Device management also poses challenges, because one solution doesn’t fit all devices and applications. You should design your device management policy with the expectation that a device will be lost or stolen. Therefore, you can expect it to be able to protect itself in a hostile attack. This means that the device is encrypted, can self-wipe with a number of wrong password attempts, and we can remotely wipe the device. Your personal device policy should require users to have controls in place prior to any loss.

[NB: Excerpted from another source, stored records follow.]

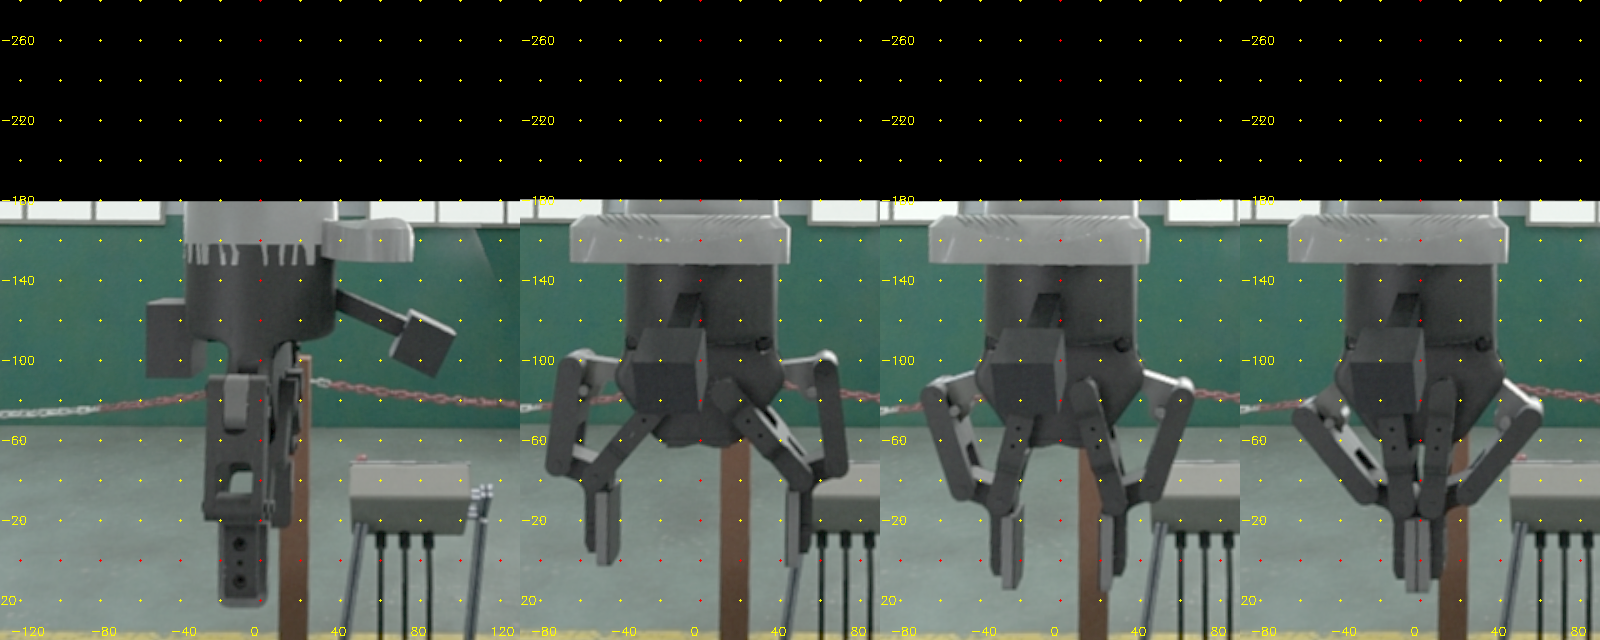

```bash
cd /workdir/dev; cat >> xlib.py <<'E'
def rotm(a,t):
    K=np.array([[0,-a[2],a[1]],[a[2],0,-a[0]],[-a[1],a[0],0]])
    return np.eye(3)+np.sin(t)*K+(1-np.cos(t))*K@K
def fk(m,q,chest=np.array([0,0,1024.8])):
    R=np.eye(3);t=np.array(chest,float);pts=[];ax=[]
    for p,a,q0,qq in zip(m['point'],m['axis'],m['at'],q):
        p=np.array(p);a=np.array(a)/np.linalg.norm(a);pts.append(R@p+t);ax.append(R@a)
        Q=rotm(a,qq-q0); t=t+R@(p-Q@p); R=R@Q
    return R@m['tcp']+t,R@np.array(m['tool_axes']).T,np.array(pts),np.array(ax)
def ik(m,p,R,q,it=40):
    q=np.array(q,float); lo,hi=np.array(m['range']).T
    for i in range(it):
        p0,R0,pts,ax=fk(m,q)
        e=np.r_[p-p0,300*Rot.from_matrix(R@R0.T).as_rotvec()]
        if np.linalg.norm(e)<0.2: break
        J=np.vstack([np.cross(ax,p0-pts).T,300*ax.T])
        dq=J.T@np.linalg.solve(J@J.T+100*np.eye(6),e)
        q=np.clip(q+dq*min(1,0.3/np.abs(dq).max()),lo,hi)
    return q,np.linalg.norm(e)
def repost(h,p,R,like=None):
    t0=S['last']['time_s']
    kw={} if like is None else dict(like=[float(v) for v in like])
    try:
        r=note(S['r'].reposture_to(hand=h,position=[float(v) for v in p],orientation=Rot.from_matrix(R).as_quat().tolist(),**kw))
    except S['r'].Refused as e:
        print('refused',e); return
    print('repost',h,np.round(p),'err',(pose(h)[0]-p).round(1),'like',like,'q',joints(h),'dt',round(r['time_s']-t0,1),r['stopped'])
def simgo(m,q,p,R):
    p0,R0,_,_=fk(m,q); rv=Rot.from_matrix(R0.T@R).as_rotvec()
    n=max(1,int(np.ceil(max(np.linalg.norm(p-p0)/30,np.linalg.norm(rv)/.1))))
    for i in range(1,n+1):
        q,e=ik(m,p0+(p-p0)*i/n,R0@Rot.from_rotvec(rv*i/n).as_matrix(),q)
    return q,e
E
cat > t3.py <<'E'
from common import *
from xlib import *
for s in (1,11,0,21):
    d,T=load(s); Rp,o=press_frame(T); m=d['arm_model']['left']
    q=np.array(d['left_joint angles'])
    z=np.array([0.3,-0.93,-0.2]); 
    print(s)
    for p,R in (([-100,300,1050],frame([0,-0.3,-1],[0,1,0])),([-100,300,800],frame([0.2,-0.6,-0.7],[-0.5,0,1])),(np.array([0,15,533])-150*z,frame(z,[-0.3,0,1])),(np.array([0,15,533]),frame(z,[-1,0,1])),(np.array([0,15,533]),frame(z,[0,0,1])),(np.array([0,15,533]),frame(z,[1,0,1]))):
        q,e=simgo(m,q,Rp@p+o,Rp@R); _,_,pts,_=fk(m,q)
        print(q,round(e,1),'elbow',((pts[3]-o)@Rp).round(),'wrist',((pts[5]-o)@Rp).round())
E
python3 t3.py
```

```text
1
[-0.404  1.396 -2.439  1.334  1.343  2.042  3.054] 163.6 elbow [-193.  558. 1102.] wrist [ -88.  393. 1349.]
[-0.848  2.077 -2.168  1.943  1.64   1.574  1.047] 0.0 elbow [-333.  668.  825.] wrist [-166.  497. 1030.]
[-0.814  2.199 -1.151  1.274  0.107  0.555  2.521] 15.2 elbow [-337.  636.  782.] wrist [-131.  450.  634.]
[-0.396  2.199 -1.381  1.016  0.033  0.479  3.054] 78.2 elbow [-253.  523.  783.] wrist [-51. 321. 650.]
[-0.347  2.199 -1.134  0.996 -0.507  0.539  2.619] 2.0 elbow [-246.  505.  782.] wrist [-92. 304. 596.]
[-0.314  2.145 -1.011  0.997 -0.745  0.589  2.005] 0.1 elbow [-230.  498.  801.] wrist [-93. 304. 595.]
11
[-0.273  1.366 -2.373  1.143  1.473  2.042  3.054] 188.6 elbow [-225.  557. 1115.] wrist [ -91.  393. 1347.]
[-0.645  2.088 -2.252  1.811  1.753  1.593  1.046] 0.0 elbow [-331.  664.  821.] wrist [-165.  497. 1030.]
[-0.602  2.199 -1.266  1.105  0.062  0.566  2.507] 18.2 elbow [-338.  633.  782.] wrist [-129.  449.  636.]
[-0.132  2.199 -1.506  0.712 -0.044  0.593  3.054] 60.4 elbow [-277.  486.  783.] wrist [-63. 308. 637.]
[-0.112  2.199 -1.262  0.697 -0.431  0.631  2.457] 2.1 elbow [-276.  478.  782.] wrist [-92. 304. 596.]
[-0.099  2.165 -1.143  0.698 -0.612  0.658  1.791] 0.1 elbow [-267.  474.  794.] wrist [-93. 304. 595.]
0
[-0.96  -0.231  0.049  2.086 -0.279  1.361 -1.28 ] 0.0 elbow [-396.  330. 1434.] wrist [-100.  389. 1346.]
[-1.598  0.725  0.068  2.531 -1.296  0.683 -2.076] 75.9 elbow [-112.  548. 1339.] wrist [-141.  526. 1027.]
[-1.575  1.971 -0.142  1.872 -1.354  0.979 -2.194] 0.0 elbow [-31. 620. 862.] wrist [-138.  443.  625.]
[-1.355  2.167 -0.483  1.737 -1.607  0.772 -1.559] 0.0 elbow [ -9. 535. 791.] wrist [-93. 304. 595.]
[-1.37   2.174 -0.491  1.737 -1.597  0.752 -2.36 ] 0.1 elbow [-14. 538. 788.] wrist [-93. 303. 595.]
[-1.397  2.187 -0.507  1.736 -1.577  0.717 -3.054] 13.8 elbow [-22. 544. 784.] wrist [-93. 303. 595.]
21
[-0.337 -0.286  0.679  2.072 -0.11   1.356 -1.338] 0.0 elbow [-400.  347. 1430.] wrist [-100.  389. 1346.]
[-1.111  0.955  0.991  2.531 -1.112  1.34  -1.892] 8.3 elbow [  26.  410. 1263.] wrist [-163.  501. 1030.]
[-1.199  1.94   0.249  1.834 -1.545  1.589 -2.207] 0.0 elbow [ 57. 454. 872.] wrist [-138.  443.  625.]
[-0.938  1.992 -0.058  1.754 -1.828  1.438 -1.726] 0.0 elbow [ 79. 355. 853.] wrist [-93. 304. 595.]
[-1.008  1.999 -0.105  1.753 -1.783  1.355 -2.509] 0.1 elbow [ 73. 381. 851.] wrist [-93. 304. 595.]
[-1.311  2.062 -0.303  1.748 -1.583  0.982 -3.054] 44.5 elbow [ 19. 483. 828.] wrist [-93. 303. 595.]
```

Also, some services need greater levels of security than others. For example, the system for booking a conference room doesn’t need the high level of security required by the sales database. Therefore, the room booking system can reside on a device over which we have less management control. You can develop a tiered management system.
Conclusion
The consumerization of IT is a significant workplace trend IT has been actively anticipating for years. You need to establish a comprehensive information security policy, train users and service desk personnel and develop technical solutions that meet your information security requirements. These accomplishments will enable IT to take advantage of the benefits of IT consumerization, without putting our corporate data at risk.
To successfully accommodate employees’ desire to use personal devices in the enterprise, it is important to proactively anticipate the trend — not ignore it or lose control of the environment by simply doing nothing. Success also hinges on an even-handed approach to developing policy, where each instance of personal device usage is treated consistently; it would be difficult to take action if one employee did something if that thing was common practice.
Highly mobile users can use either their own device or a corporate-owned hand-held device as a companion to their mobile business PC. Because employees with similar responsibilities have different preferences, allowing them to use the hand-held devices that best suit their work styles increases productivity and job satisfaction.